O futuro do actual governo pode ficar decidido no próximo fim-de-semana. E não será por vontade de PSD ou PP, mas sim por determinação de PS, BE e PCP. Com a política em modo ‘ac/dc’ (antes de Costa e depois de Costa), os socialistas reúnem-se sábado (Comissão Nacional) e domingo (Comissão Política), percebendo-se, então, se o segundo partido mais votado nas eleições de Outubro mantém a inclinação para a esquerda e rejeita o governo de direita ou se, pelo contrário, se desliga de BE e PCP e deixa passar o executivo de Passos Coelho.
Estas duas reuniões de fim-de-semana serão decisivas para perceber o posicionamento dos socialistas. Segunda-feira inicia-se a dupla jornada parlamentar com duas certezas – PSD e PP apresentam e defendem o programa de governo e BE e PCP cumprem a promessa de avançar com moções de rejeição. Falta, portanto, a definição do PS, num momento em que as negociações à esquerda estão presas por pormenores.
«Podemos dizer que há um a.C e um d.C.. Deu uma ‘machadada’ na tradição política e na própria geometria de poder, por três razões: porque quem ganhou as eleições de há um mês poderá não ser quem ficará a governar. Porque foi Costa quem perdeu as eleições, não se demitiu e prepara-se para subir ao poder através do Parlamento (quanto tempo? A incógnita é tal que ninguém arrisca prognósticos). E, por fim, porque esta subida se fará (ainda não está fechado) alavancada em dois partidos com quem o PS tem mantido há anos uma relação (quase) antagónica e de guerrilha: o BE e o PCP» – Adelino Maltez (politólogo)
Vista do Alentejo, a crise política terá um desfecho pela esquerda.
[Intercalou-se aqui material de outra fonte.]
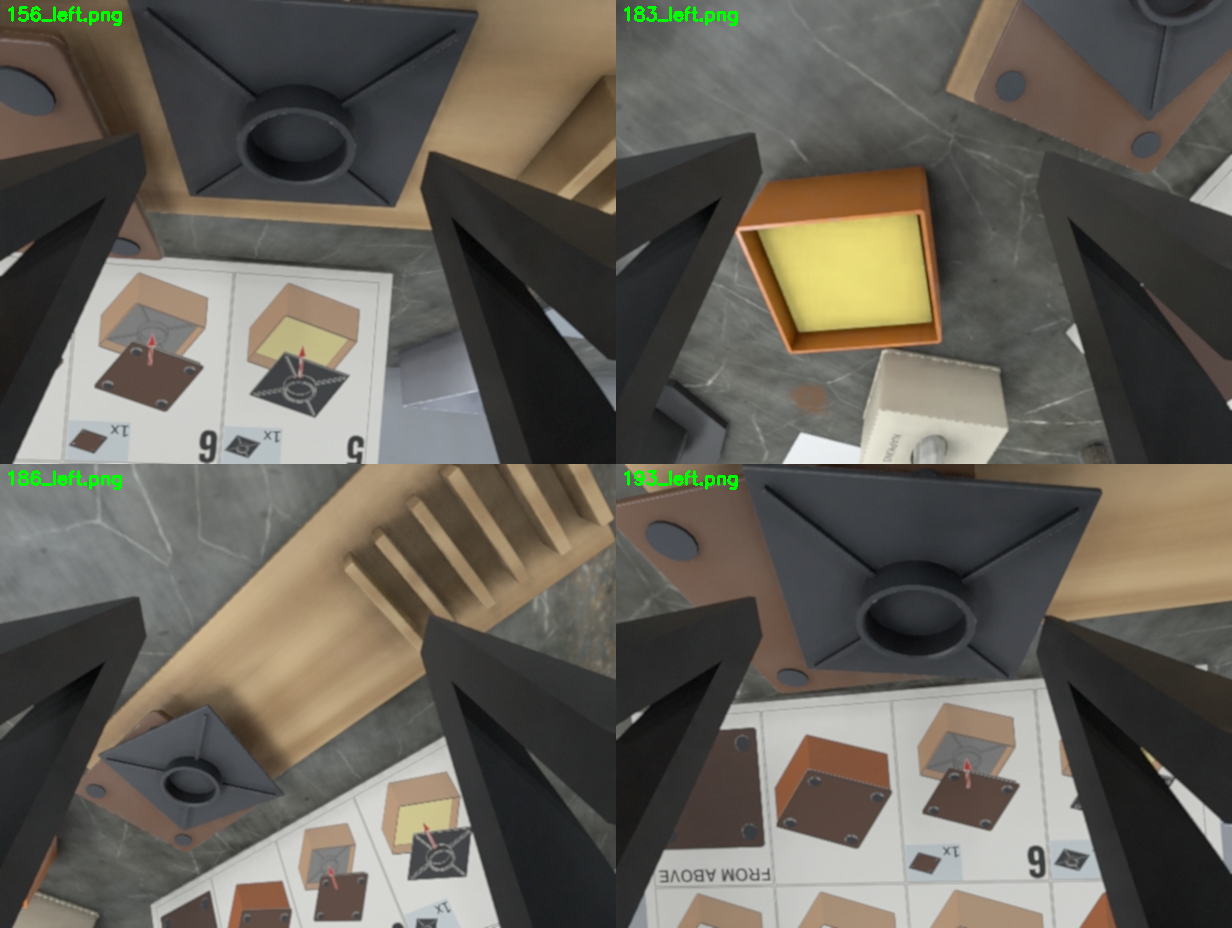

Pelo menos tendo em conta a interpretação dos líderes das estruturas distritais socialistas de Portalegre e Évora, respectivamente Luís Moreira Testa e Capoulas Santos.
Citando Carlos César (presidente do PS), Moreira Testa considera que qualquer socialista deve preferir um governo do PS apoiado pela esquerda a um governo de direita com o apoio da bancada “rosa”. Assumindo que tem a noção que as negociações, com BE e PCP, estão a chegar à fase final, declarou ao Linhas: “Os acordos estão presos por questões de pormenor, mas mesmo estas terão de ser acauteladas… Podem ser ratificadas no fim-de-semana”.
Por Évora, Capoulas Santos diz que o processo em curso poderá significar uma “mudança de paradigma”. Riscos? A vida é feita de riscos e sem eles Afonso Henriques não teria fundado o reino, nem os conjurados se teriam revoltado em 1640.”Sem riscos não teríamos República nem os capitães teriam avançado para o 25 de Abril”, acrescenta.
Mas o acordo à esquerda não é uma solução pacífica no PS. Entre os críticos tem surgido o nome do eurodeputado Francisco Assis. Capoulas Santos aceita a existência de divisões, mas adverte: “Serão substancialmente menores do que aquelas que existiriam se o PS se transformasse no sustentáculo do governo de direita”.
«Espero que a matriz ideológica do PS seja preservada e que o seu eleitorado perceba, verdadeiramente, todas as consequências desta conjugação de votos» – Aníbal Reis Costa, presidente da CM Ferreira do Alentejo (PS)
À direita, não há dúvidas. Um governo liderado pelo PS seria “ilegítimo”.
Na RR, Marco António Costa, vice-presidente do PSD, foi claro: “O PS não pode querer construir uma coligação verdadeiramente negativa para nos derrubar e depois, naquilo que vier a ser importante para se poder manter no poder, estar a contar que pode ter como muleta o PSD”. E acrescenta que nem mesmo para compromissos internacionais o PSD aceitará ser “muleta de um Governo ilegítimo”.
«A Assembleia da República não pode ser dissolvida nos seis meses posteriores à sua eleição, no último semestre do mandato do Presidente da República ou durante a vigência do estado de sítio ou do estado de emergência» – Artigo 172.º | Constituição da República Portuguesa
Com a apresentação do programa de governo nos dias 9 e 10 de Novembro, na Assembleia da República, e tendo em conta a possibilidade de a esquerda unida “chumbar” o executivo PSD/PP, a resolução da crise política volta às mãos do Presidente da República. Independentemente do acordo à esquerda, o PR poderá optar por chamar o líder do segundo partido mais votado no acto eleitoral de Outubro ou deixar Passos Coelho a liderar um governo de gestão.
E Luís Montenegro, líder parlamentar social-democrata, foi directo ao assunto: “Se na terça-feira a aliança negativa dos partidos que perderam as eleições aprovar uma moção de rejeição, o Governo fica demissionário, mas fica naturalmente em funções de gestão até que outro seja empossado e o possa substituir”.